翌週には過去の礼拝堂が研究施設宛らの姿に変えた。三十人のエスペホの民は、昼夜を問わず王妃石化の準備を強いられていた。過密な労働に体を壊した者や怠け者、そもそも石化技術を知らぬ者は排除され、総数既に十人をきっていた。更には他の囚人達も呼び出され、連日地下から人々の呻き声と機械の作動音が響いた。
宮中の者達は、王妃が何をしようとしているのか皆目わからなかった。
国王もまたその一人である。地下に入ったきり顔を見せない王妃の行動に気をやみ、ウォルトを呼び出しても「いずれわかりますよ」の一言しかない。忙しく走り回る彼の背中を見つめ、国王は何も手を出すことが出来なかった。
王妃の望みならば、例え国一つ潰したとて構わなかった。ただ、王妃の体が心配だった。
いったい何をしているのか。
際限なく投資される国財の底が見え始めた四ヶ月目のある朝。
国王のもとに痩せこけたウォルトが顔を出した。
「陛下、お見せしたいものがあります」
「おお、ようやく終わったのか。妻は、王妃はどこだ」
「ええ。ではこちらへ」
ウォルトに連れられ広間へとやってきた国王が見たものは、直立した裸男であった。全身に毛は無く石像のような灰緑色の肌を晒していた。
「この男は、何だ」
「彼は不死身の兵士です」
まだ試作の域を出てはいませんが、と付けたし、ウォルトは意気揚々と説明した。
「エスペホの石化という技術は、体内の水分・脂分を取り除き液化鉱物と置換することで死体の腐敗を防ぐことができます。それを生体に応用し、生命維持器官以外の全ての成分を石化させることに成功しました。この男は本当の意味で鋼の肉体を手にしたのです」
まさか、と呟く国王に、ウォルトは銃を手渡した。
「彼を殺してみて下さい」
「そんな、バカなことが」
「大丈夫。
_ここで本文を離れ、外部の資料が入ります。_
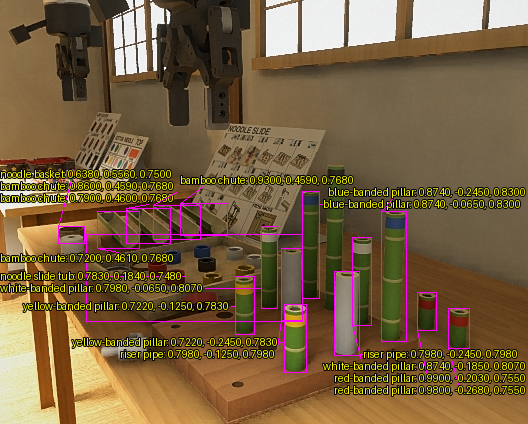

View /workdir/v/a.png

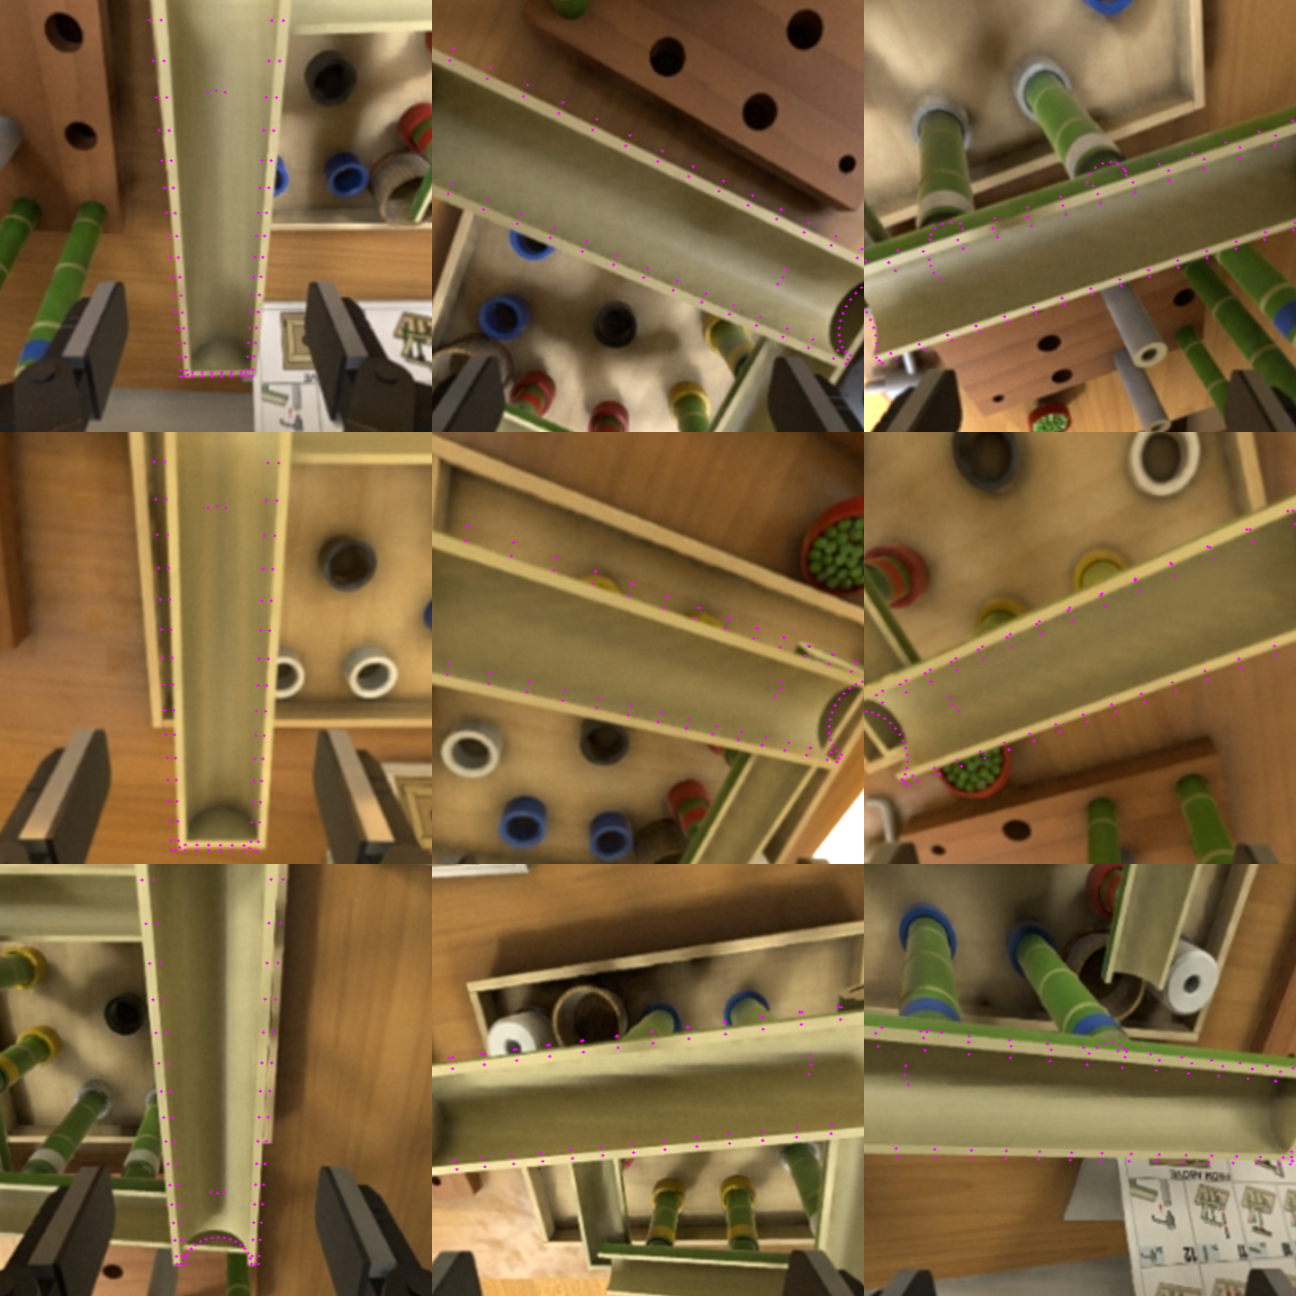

どうぞ撃って下さい」
国王は躊躇いがちに銃を構え、引き金をひいた。
確かに彼に当たった。
しかし男は直立のまま微動だにしなかった。
「こ、これは」
国王は石像のような男に近づき、撃たれたはずの胸板を撫でた。衝撃による数mmの窪みこそあるものの、一滴の血も流れていなかった。彼の肌は強靭さを誇るように冷たくツルツルとしていた。
「い、痛くはないのか」
「ええ。そもそも彼には感覚がありません」
「ならば死人も同然ではないか」
「兵士に必要なのは目と耳、そして強い肉体のみです。まだ動きに対応出来ないため関節部と神経に使用する材料は検討しなければなりませんが」
「こんなもの兵士と言えるか! 人間と言えるか!」
国王は石像のような男を押し倒した。
男は声もあげず抵抗も出来ず、されるがままに床に転がった。
まさに、単なる石像であった。
「こんな者が戦場で何の役に立つのだ。馬にも乗れず、剣を振り上げることすら出来ない。何が鋼の肉体だ。妻は、妻に会わせろ!」
「いえ、ですからまだ試作段階でして」
「妻はどこにいるんだ!」
国王はウォルトに掴みかかった。そこに普段の穏和な国王の表情はなかった。
「わかりましたよ。そんなにお怒りにならずとも」
ウォルトが合図をすると、七人のエスペホが棺桶を運んできた。
王妃はその中ですやすやと眠っている――ように見えた。
「あ、あぁぁ」
「これが王妃陛下の望まれた姿なのですよ」
国王はわなわなと震える手で王妃の肩を抱いた。
ウォルトの声は国王の耳には入らなかった。
いにしえの物語のように、国王は優しく口づけをした。王妃の唇は人形のように固く、まるで国王の愛を受け入れてはくれなかった。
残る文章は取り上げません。